Wenn Moorleichen der normalen Atmosphäre ausgesetzt werden, verfallen sie sehr schnell. Deswegen sind viele Moorleichen zerstört worden. Seit dem 17. Jahrhundert wurden Moorleichen entdeckt, aber erst mit der Modernisierung der Wissenschaft konnten die Rätsel um ihre Erhaltung und der Grund ihres Todes gelöst werden.

Die meisten Moorleichen stammen aus der Eisenzeit (circa 300-400 vor Christus). Damals wurden die Toten üblicherweise auf einem Scheiterhaufen verbrannt und die Überreste in einer Urne begraben. Viele Moorleichen zeigen jedoch Anzeichen, dass sie umgebracht und absichtlich im Moor deponiert worden sind.

Viele Archäologen gehen daher davon aus, dass es ein ritueller Bestandteil ihres Todes war. Einige sind der Meinung, dass die Menschen der Eisenzeit Torf als Heizmittel benutzten und dass die Moorleichen menschliche Opfer waren, die den Göttern im Tausch dargebracht wurden.

Kurz nach der Entdeckung des Tollund-Mannes fanden forensische Spezialisten heraus, dass er gehängt und dann in Schlafposition in einem Grab im Moor positioniert worden war. Eine Kohlenstoffdatierung ergab, dass er ungefähr zwischen 375 und 210 vor Christus gestorben sein muss.
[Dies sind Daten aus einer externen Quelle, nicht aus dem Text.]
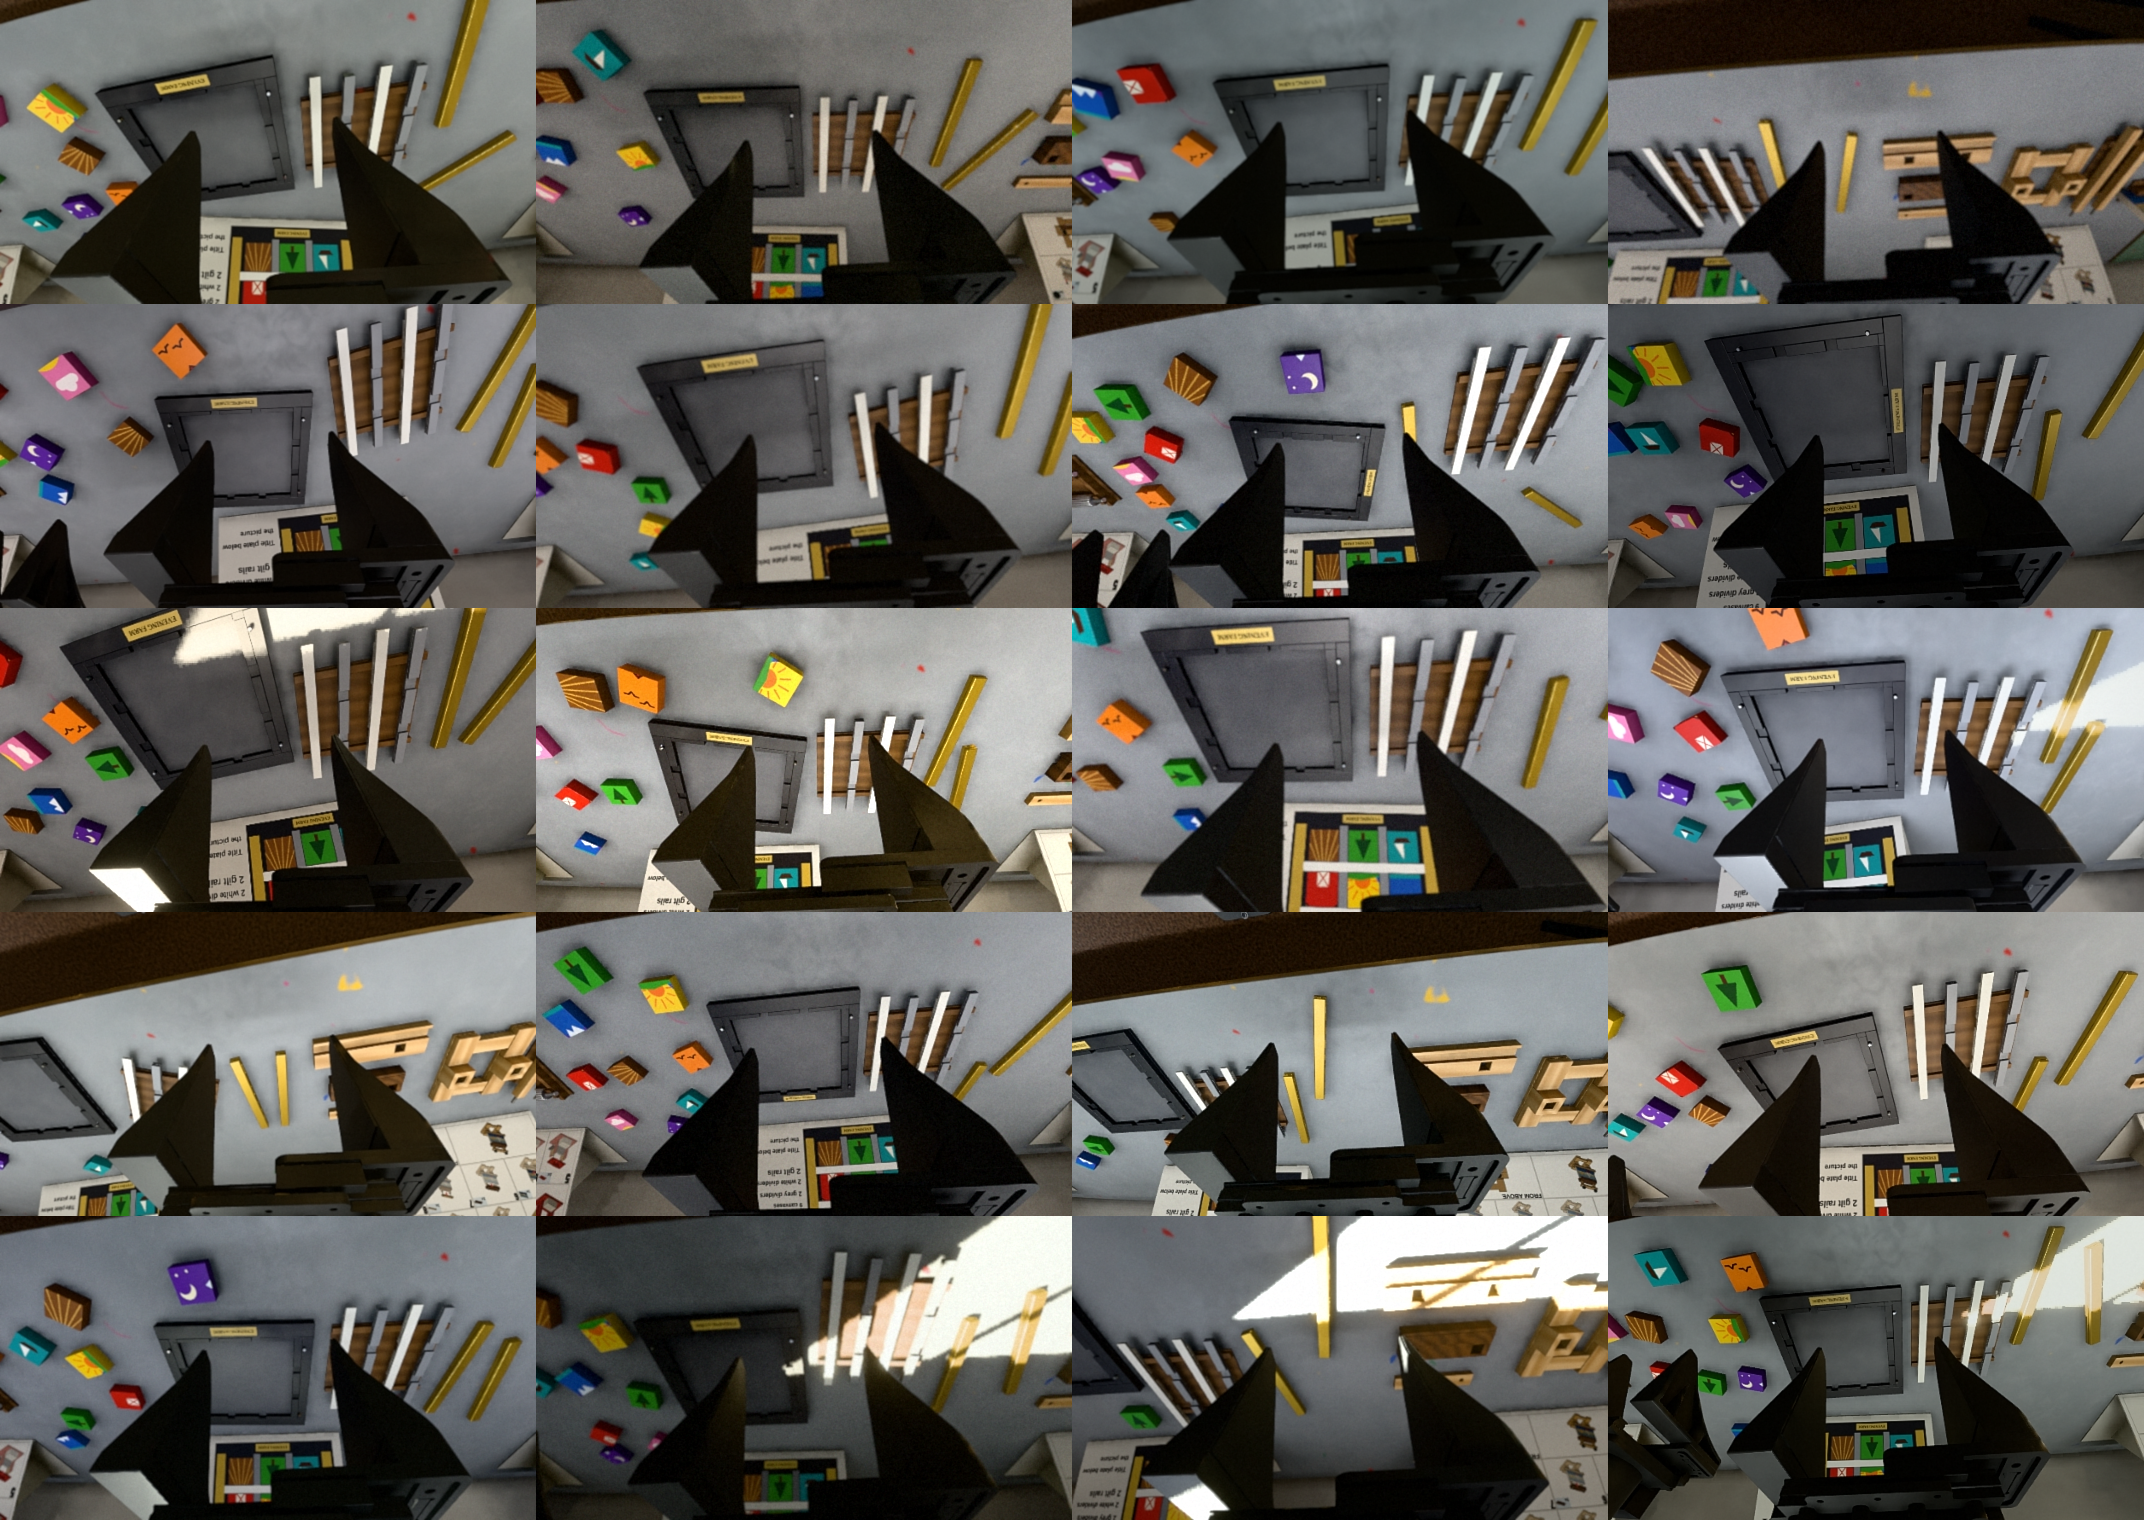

Herz, Lungen, Genitalien, Gehirn und Leber des Mannes waren gut erhalten. Seine Weisheitszähne waren schon gewachsen, was dafür spricht, dass er mindestens 20 Jahre alt war. Seine letzte Mahlzeit war eine Art Haferbrei aus angebauten und wilden Gemüsesorten und Samen: Gerste, Leinsamen, Kamille, Borstenhirse, Vogelknöterich und Leindotter.

Der Tollund-Mann ist im Silkeborg Museum in Dänemark ausgestellt, aber nur sein Kopf ist original. Leider konnte der Körper des Tollund-Mannes nicht erhalten werden, als er an die normale Atmosphäre kam. Dies lag daran, dass die Technik des Konservierens in den 1950er Jahren ungenügend war. Seine Füße und Finger blieben in Formalin erhalten.

1976 führte die dänische Polizei eine Fingerabdruckanalyse durch. So wurde der Fingerabdruck des Tollund-Mannes zu einem der ältesten aufgezeichneten Fingerabdrücke der Welt. 1987 fertigte das Museum eine Replik des Körpers an und fügte es mit dem originalen Kopf zusammen und so wird es bis heute ausgestellt.